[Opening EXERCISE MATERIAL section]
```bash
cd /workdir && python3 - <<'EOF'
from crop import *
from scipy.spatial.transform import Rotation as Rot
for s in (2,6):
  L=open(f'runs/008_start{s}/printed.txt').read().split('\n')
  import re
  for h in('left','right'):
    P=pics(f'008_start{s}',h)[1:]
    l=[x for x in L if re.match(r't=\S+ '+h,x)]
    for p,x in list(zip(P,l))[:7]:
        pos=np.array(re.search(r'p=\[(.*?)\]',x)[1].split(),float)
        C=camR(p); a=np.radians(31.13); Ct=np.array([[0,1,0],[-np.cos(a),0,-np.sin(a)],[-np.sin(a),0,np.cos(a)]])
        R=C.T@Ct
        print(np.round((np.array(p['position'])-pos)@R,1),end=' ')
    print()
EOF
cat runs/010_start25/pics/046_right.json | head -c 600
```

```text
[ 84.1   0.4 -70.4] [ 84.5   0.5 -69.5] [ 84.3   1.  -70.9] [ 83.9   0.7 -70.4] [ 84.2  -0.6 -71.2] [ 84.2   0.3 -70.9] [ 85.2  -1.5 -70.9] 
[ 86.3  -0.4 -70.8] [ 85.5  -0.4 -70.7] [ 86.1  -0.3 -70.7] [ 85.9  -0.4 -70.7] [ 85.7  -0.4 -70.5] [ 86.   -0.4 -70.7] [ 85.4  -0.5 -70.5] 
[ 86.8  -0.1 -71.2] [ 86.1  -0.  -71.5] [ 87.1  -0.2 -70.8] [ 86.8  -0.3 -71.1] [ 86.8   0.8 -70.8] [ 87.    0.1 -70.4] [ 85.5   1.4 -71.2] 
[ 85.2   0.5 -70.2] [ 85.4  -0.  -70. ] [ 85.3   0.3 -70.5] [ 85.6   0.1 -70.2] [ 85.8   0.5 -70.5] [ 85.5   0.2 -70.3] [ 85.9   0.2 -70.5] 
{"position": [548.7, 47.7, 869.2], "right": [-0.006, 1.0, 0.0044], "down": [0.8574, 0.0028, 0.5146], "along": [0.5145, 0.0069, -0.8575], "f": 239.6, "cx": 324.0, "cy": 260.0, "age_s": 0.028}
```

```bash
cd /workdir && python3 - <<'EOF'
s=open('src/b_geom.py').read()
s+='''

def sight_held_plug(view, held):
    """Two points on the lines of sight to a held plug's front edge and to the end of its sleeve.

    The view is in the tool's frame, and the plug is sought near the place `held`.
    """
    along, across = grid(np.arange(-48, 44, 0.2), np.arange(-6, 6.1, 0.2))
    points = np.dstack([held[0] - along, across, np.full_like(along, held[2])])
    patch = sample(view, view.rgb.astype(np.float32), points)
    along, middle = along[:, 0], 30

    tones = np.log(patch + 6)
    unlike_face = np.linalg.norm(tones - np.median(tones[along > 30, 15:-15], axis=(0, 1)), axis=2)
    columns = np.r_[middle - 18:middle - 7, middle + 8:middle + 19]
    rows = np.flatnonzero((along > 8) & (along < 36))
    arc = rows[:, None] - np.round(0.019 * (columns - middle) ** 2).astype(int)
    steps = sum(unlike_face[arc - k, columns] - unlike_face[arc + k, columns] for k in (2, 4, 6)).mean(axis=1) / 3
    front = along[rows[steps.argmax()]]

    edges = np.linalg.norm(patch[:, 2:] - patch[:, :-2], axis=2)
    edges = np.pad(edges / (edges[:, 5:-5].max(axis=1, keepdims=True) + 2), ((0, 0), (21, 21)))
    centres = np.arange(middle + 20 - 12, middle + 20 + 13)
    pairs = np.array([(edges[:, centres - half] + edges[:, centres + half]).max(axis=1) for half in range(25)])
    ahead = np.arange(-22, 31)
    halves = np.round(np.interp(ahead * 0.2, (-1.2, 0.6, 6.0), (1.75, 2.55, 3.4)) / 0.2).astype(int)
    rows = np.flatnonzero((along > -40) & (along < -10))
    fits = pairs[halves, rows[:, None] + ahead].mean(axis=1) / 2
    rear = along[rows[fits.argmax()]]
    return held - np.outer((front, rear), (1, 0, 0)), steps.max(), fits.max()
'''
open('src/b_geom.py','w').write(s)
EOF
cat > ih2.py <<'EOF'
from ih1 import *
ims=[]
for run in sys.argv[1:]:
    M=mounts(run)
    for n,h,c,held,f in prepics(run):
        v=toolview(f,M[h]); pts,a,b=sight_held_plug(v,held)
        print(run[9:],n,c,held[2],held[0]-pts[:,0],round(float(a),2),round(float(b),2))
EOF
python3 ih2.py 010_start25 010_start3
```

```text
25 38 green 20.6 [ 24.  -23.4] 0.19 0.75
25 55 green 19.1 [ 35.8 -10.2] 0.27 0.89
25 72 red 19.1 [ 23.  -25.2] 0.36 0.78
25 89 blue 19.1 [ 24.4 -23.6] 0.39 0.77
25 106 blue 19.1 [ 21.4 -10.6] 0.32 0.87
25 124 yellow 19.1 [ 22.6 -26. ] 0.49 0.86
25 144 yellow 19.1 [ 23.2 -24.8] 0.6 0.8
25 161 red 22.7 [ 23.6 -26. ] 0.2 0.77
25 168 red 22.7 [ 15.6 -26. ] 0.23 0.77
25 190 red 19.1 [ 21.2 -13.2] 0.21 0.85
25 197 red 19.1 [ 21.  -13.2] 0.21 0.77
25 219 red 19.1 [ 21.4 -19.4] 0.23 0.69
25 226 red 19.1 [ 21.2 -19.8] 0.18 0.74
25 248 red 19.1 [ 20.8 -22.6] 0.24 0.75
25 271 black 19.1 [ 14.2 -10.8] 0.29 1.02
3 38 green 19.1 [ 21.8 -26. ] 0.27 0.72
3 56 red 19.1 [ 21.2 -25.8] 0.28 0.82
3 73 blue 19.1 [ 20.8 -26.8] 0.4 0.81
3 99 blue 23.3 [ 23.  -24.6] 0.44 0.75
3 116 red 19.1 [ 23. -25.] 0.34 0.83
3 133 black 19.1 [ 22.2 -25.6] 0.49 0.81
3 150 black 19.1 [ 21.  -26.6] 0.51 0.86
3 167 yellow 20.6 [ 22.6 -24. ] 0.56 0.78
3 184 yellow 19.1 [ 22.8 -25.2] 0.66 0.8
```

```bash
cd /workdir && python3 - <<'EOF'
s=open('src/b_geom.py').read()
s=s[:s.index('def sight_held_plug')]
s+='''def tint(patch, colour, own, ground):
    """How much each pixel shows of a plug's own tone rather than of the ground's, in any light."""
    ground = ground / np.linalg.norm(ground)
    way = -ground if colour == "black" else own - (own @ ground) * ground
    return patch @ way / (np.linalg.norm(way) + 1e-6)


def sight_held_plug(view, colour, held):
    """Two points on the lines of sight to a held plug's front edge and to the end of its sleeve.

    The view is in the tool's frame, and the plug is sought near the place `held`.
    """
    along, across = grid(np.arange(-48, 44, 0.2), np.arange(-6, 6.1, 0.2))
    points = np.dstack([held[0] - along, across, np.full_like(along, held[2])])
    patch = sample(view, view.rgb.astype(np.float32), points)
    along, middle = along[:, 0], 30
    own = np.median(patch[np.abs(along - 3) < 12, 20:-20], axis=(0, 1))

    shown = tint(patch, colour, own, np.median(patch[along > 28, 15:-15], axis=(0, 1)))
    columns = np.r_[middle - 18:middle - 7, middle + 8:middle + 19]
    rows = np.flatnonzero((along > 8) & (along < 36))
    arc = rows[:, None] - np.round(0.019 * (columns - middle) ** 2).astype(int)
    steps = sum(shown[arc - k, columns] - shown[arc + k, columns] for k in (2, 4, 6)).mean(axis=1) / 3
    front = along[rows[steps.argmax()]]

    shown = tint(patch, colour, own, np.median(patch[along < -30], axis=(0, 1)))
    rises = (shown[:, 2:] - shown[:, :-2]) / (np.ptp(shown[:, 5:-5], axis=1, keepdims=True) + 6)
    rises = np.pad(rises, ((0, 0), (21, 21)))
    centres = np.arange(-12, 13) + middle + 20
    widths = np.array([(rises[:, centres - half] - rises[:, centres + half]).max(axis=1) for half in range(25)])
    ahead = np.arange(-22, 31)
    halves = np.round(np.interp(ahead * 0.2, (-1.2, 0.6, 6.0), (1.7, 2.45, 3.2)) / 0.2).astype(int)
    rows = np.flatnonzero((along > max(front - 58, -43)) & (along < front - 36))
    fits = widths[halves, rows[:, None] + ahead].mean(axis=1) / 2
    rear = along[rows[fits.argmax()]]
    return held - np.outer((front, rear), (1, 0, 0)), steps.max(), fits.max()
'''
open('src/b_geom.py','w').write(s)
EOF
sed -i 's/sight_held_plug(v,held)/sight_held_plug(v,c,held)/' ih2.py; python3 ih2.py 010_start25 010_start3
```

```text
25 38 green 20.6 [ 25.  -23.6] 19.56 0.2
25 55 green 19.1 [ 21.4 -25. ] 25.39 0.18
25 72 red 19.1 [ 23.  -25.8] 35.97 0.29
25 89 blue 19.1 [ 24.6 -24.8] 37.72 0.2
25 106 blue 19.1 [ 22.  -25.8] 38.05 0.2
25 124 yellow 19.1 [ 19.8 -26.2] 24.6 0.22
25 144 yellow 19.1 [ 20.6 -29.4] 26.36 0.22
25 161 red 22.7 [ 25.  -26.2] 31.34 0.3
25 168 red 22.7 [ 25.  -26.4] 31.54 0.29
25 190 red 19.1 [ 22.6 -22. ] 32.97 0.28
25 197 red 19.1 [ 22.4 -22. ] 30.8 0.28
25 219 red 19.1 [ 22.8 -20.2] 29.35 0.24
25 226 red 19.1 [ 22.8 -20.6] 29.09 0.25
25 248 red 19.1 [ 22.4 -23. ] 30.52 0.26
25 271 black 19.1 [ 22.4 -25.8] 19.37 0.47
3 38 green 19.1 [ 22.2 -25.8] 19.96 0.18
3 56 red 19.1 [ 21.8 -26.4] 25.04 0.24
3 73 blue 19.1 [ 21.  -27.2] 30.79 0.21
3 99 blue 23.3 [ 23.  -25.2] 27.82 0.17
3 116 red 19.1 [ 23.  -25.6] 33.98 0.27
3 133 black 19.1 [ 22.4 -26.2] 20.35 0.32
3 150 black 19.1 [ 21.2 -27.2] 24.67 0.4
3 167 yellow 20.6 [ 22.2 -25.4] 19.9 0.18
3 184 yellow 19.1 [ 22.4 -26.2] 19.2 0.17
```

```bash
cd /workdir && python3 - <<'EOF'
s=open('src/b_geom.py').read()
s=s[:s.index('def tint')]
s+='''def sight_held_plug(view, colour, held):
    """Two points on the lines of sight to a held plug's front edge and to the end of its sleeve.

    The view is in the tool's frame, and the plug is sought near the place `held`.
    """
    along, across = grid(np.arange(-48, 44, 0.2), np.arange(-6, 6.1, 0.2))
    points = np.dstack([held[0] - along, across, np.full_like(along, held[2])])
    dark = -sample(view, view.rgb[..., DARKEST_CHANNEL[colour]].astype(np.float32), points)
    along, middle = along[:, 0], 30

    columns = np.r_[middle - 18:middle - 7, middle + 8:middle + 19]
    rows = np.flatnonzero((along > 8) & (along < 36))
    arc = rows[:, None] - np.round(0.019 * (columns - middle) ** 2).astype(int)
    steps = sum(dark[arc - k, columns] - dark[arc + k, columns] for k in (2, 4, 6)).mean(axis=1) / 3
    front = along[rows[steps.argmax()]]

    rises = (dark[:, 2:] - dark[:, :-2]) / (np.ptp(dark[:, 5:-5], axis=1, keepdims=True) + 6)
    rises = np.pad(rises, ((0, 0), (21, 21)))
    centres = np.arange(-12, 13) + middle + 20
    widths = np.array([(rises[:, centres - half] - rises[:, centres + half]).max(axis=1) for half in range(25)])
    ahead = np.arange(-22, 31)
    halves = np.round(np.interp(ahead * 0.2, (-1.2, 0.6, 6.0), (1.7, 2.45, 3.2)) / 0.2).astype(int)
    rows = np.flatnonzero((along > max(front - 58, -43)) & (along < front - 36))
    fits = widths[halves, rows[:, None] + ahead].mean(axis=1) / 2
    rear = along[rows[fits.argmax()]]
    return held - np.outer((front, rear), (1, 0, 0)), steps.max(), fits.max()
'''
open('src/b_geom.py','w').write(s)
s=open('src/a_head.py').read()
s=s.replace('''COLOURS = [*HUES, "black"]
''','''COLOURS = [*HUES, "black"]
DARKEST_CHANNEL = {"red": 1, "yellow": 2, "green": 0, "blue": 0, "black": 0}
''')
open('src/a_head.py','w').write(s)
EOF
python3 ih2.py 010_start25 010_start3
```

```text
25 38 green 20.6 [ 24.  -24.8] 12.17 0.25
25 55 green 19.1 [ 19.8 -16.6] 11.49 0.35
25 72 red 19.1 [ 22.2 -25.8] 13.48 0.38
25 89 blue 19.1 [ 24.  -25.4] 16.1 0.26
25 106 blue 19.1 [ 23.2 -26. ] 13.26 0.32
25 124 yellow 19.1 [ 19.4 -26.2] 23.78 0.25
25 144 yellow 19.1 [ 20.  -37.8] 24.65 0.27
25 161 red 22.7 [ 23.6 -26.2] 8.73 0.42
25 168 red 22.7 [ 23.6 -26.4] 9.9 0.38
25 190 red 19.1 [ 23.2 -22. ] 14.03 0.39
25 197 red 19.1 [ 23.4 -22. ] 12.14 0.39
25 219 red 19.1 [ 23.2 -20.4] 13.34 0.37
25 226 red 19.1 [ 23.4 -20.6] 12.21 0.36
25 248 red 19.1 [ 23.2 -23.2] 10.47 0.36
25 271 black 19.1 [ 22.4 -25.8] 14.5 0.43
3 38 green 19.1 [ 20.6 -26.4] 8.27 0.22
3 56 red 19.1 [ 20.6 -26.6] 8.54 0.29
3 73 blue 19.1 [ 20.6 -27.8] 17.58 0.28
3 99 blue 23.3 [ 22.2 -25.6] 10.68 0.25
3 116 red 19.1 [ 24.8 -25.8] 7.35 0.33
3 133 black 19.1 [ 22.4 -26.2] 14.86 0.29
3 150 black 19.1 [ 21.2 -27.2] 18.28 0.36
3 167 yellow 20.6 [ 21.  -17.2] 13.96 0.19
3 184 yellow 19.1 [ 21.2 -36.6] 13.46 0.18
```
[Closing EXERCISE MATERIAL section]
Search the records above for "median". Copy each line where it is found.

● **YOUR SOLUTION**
    unlike_face = np.linalg.norm(tones - np.median(tones[along > 30, 15:-15], axis=(0, 1)), axis=2)
    own = np.median(patch[np.abs(along - 3) < 12, 20:-20], axis=(0, 1))
    shown = tint(patch, colour, own, np.median(patch[along > 28, 15:-15], axis=(0, 1)))
    shown = tint(patch, colour, own, np.median(patch[along < -30], axis=(0, 1)))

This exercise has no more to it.